For paired data, we use the mean of the differences as our test statistic. Since we have only one population (same individuals measured twice), we cannot use difference of means. Instead, we compute the mean of (after - before) values. Under H₀, this should be close to zero.
# Observed test statistic: mean of differences
observed_mean <- mean(aspirin_data$difference)
cat("Observed mean difference:", observed_mean, "\n")
## Observed mean difference: 1.05
# Positive value suggests aspirin increases bleeding time
For each permutation, we randomly flip the sign of each difference (+ becomes -, or stays +). This simulates the null hypothesis where the order (before/after) is arbitrary.
set.seed(123) # for reproducibility
# Total number of permutations
n_perms <- 2^n_individuals
# We'll use a different approach: generate all possible sign combinations
# Initialize vector for permuted means
means_perms <- numeric(n_perms)
# Generate all possible sign flips
for (i in 1:n_perms) {
# Create random signs: +1 or -1 for each individual
signs <- sample(c(-1, 1), n_individuals, replace = TRUE)
# Apply signs to differences
permuted_diff <- aspirin_data$difference * signs
# Calculate mean of permuted differences
means_perms[i] <- mean(permuted_diff)
}
# Calculate empirical p-value
# Count how many permuted means are >= observed mean
p_value <- (sum(means_perms >= observed_mean) + 1) / (n_perms + 1)
cat("P-value:", p_value, "\n")
## P-value: 0.0001220629
cat("Number of permutations with mean >=", observed_mean, ":", sum(means_perms >= observed_mean), "\n")
## Number of permutations with mean >= 1.05 : 1
# Histogram of permuted mean differences
hist(means_perms, breaks = 50, col = "lightblue",
main = "Permutation Distribution of Mean Differences",
xlab = "Mean Difference (after - before)",
las = 1)
# Add vertical line for observed mean
abline(v = observed_mean, col = "red", lwd = 2, lty = 2)

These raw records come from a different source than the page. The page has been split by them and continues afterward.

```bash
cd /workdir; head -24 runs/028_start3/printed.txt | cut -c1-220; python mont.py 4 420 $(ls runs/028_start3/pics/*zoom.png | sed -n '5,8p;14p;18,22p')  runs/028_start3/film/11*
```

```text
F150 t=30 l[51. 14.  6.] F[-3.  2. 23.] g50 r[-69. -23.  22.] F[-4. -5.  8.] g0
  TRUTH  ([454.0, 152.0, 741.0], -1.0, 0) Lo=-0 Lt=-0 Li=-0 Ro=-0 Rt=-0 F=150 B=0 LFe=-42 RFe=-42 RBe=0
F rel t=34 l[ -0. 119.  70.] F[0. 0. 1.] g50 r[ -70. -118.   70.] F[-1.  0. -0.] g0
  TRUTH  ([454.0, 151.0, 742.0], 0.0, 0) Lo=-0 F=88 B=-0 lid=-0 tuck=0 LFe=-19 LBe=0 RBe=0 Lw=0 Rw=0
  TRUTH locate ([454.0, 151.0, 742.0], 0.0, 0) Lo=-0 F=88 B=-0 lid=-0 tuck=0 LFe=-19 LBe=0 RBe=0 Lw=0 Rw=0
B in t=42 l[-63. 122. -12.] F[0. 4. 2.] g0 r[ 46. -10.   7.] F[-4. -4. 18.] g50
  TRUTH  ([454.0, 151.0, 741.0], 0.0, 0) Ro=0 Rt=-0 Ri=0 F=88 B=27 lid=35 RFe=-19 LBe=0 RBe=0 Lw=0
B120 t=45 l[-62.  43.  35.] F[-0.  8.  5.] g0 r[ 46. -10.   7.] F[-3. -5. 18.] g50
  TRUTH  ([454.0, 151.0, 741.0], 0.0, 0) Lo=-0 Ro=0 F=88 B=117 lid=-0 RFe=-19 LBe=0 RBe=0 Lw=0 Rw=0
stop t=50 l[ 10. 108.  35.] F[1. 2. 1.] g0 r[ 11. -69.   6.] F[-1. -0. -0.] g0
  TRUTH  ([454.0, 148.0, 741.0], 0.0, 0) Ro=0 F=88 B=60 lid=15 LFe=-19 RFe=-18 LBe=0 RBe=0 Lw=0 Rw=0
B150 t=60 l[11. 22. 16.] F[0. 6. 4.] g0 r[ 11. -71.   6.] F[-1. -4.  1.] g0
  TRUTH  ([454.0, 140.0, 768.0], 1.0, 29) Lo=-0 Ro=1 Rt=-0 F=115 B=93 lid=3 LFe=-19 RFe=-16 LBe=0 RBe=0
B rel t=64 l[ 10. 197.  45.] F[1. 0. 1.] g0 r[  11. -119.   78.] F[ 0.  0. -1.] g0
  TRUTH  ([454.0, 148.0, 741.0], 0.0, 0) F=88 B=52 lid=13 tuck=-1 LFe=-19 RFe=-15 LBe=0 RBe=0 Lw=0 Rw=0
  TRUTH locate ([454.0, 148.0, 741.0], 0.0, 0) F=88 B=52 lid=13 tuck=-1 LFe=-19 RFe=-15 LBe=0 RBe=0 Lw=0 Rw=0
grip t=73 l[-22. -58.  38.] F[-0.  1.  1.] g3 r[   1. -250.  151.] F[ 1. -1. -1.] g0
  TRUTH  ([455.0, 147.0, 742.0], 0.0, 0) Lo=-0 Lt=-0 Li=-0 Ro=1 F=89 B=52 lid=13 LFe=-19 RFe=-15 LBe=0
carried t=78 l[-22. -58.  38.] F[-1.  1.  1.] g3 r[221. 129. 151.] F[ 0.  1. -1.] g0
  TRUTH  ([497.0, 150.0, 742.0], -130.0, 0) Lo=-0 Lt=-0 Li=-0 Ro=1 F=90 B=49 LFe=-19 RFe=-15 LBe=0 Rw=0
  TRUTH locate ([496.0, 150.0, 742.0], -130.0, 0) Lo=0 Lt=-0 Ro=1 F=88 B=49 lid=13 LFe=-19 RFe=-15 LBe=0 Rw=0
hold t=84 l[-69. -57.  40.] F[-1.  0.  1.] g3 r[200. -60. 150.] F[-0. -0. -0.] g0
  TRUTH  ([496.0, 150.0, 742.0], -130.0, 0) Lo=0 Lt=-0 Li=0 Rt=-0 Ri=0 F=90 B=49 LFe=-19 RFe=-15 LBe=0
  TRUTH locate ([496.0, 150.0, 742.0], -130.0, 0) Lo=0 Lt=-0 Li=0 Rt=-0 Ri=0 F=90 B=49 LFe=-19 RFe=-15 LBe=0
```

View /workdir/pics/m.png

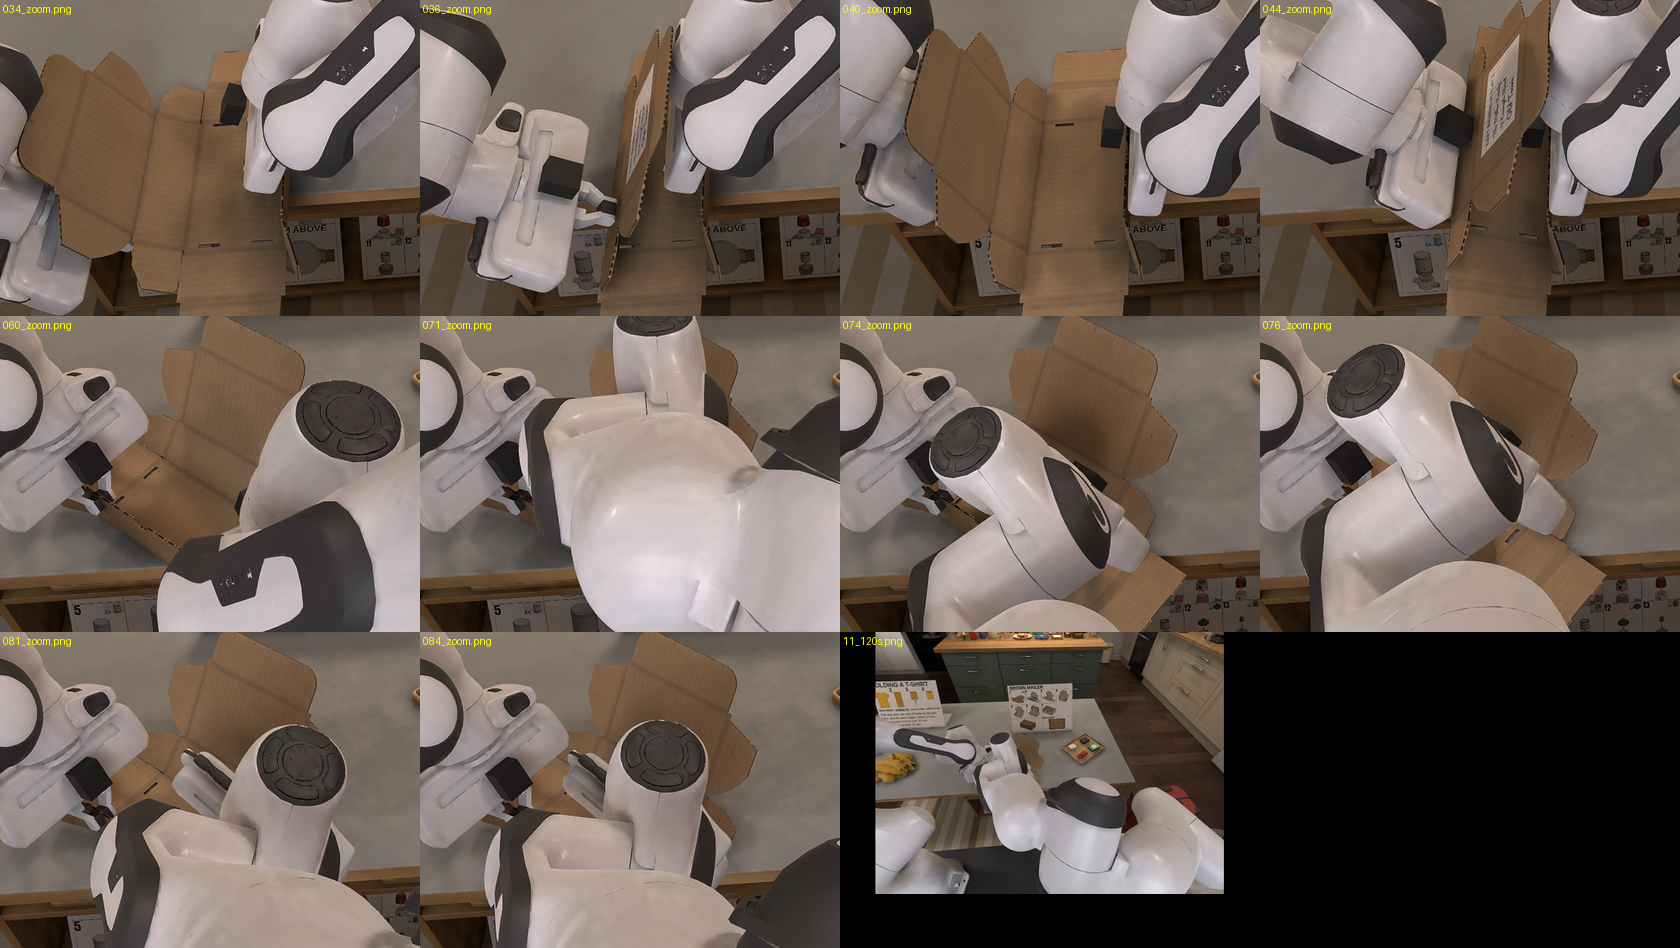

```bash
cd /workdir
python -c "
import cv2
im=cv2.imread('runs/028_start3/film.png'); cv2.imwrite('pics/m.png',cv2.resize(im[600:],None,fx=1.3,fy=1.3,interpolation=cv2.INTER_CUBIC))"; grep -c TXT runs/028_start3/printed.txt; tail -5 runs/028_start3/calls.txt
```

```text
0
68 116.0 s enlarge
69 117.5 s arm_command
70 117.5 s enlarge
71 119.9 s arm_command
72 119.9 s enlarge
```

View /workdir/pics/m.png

# Add vertical line at zero (H₀)
abline(v = 0, col = "black", lwd = 3, lty = 1)
# Add legend
legend("topright",
legend = c("Observed Mean"),
col = c("red"),
lty = c(2, 3),
lwd = c(2, 1))
Based on the permutation test results, we can draw the following conclusions:
Statistical Decision:
The p-value obtained from the exact permutation test is compared with the significance level α = 0.05. If p-value ≤ 0.05, we reject H₀.
Interpretation:
Since this is a one-sided test, we are specifically testing whether aspirin increases bleeding time. The permutation distribution shows us how likely it would be to observe our mean difference (or larger) if aspirin had no effect.
If the observed mean difference is significantly larger than what we would expect under random sign flips, this provides evidence that aspirin genuinely increases bleeding time rather than the differences being due to chance.
alpha <- 0.05
cat("P-value:", p_value, "\n")
## P-value: 0.0001220629
cat("Observed mean difference:", round(observed_mean, 3), "\n")
## Observed mean difference: 1.05
if (p_value <= alpha) {
cat("\nDecision: Reject H₀\n")
cat("Conclusion: Aspirin increases bleeding time.\n")
} else {
cat("\nDecision: Do not reject H₀\n")
cat("Conclusion: No evidence that aspirin increases bleeding time.\n")
}
##
## Decision: Reject H₀
## Conclusion: Aspirin increases bleeding time.